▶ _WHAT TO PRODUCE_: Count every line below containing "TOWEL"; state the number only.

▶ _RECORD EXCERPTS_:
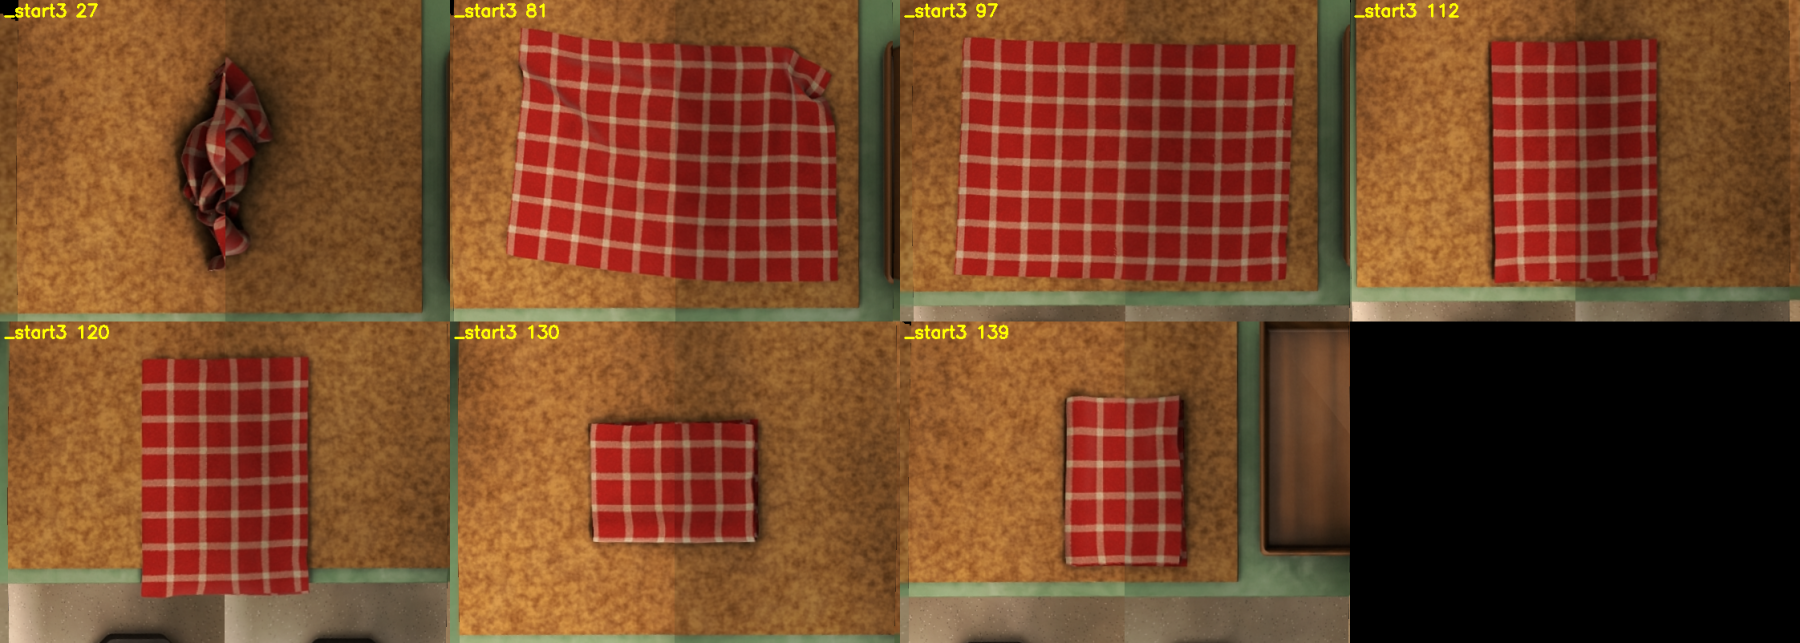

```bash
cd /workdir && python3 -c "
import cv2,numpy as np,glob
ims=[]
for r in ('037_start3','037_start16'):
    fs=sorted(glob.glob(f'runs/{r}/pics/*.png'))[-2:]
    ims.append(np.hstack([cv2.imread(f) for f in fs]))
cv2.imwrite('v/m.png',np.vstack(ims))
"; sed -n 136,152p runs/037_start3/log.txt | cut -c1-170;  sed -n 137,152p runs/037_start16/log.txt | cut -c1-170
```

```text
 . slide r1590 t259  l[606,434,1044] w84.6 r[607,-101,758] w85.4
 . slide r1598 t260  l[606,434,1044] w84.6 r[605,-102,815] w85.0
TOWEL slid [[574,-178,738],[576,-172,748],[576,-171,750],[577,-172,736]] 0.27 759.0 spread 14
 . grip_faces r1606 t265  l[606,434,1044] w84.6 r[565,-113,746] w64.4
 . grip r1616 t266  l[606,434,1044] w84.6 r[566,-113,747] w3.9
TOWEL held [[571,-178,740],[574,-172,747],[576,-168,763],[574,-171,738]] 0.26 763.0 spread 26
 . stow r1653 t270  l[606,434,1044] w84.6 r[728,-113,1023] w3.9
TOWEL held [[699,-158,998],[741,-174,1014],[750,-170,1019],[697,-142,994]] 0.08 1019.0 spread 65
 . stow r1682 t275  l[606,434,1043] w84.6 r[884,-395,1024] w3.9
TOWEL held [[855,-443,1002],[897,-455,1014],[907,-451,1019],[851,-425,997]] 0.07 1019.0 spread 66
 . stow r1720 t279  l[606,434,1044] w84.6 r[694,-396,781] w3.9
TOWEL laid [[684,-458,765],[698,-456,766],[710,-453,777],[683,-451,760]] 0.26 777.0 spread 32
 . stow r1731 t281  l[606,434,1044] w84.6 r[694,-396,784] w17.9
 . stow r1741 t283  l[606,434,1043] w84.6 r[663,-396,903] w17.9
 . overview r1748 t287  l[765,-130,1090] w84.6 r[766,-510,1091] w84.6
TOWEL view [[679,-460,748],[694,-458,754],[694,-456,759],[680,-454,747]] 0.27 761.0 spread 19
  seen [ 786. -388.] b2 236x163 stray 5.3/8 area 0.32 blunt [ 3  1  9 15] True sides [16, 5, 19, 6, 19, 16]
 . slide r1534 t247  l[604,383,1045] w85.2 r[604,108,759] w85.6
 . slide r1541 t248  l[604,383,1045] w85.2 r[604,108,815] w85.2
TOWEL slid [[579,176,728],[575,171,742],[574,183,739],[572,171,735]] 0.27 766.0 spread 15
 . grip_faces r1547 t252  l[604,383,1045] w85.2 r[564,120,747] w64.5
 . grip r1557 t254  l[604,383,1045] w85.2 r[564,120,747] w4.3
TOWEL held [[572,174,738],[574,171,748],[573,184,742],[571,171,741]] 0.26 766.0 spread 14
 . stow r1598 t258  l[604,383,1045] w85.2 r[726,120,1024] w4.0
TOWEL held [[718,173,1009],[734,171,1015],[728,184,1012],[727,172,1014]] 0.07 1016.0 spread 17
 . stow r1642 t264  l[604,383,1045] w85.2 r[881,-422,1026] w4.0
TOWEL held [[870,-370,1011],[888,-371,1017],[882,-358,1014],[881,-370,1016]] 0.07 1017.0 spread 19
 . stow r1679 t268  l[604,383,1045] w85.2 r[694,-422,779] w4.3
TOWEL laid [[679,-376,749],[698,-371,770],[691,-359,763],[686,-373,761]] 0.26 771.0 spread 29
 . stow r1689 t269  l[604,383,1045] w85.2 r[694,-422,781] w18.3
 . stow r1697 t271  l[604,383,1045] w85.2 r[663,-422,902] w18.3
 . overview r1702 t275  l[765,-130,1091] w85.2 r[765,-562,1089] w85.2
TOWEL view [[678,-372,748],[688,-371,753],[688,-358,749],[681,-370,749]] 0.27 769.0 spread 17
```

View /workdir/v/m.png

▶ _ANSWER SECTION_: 12